Sole traders and other entities and JobKeeper scheme entitlement

The ATO has put out guidance on how sole traders and some other entities such as partnerships, trusts or companies may be entitled to the JobKeeper payment scheme.

Entitlement may be possible for an “eligible business participant” (more below), according to the ATO. The JobKeeper payment scheme may be open to entities if they:

  • have a non-employee individual who is actively engaged in the operation of the business (which it refers to as being a business participant), and
  • meets some other relevant eligibility requirements (see below).

An entity will be eligible if:

  • on 1 March 2020, it carried on a business in Australia
  • it satisfies the fall in turnover test for the relevant period
  • it satisfied certain conditions as at 12 March 2020, being
    • it had an ABN on 12 March 2020, and
    • it had lodged, on or before 12 March 2020, at least one of
      • a 2018–19 income tax return showing that it had an amount included in its assessable income in relation to it carrying on a business, or
      • an activity statement or GST return for any tax period that started after 1 July 2018 and ended before 12 March 2020 showing that it made a taxable, GST-free or input-taxed sale.
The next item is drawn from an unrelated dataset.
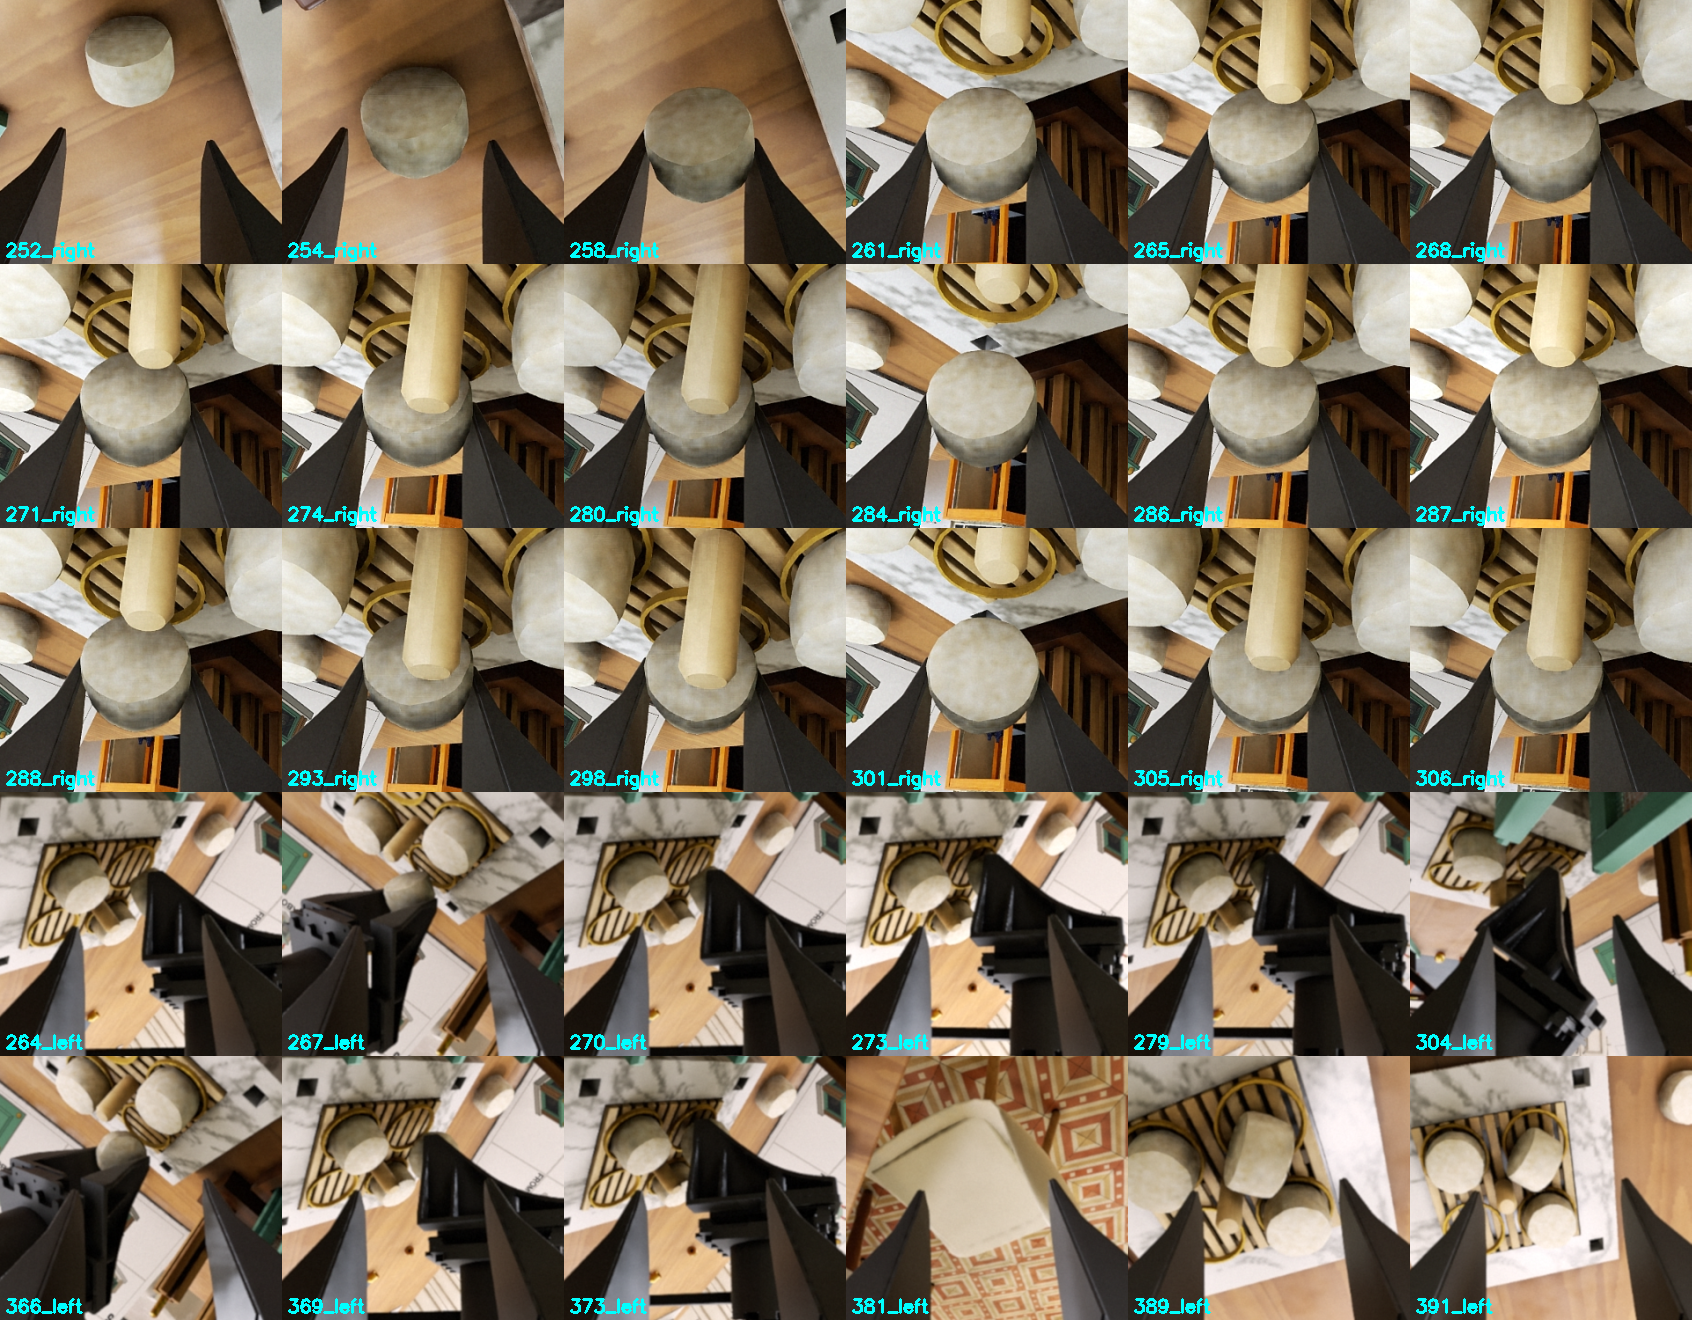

The ATO maintains that a limit of one $1,500 JobKeeper payment per fortnight applies for the eligible business participant, but that if the business has employees it may also be possible to claim additional JobKeeper payments (if they are eligible).

The entity, not the eligible business participant, receives the JobKeeper payment. The exception is a sole trader, who is both the business entity and an eligible business participant, and so receives the JobKeeper payment themselves.

Eligible business participant
Entities covered by these rules include sole traders, a partner in a partnership, an adult beneficiary of a trust, and a shareholder or director of a company.

The non-employee individual is an eligible business participant of the entity (for the in question) if they meet all of the following (as at 1 March 2020):

  • they are an individual not employed by the entity
  • they are actively engaged in the business carried on by the entity
  • they are both aged at least 16 and are an Australian resident (within the meaning of section 7 of the Social Security Act 1991), or a resident for income tax purposes and the holder of a special category (Subclass 444) visa.

They must also not be currently receiving government parental leave or dad and partner pay, and not presently be incapacitated for work and receiving workers compensation.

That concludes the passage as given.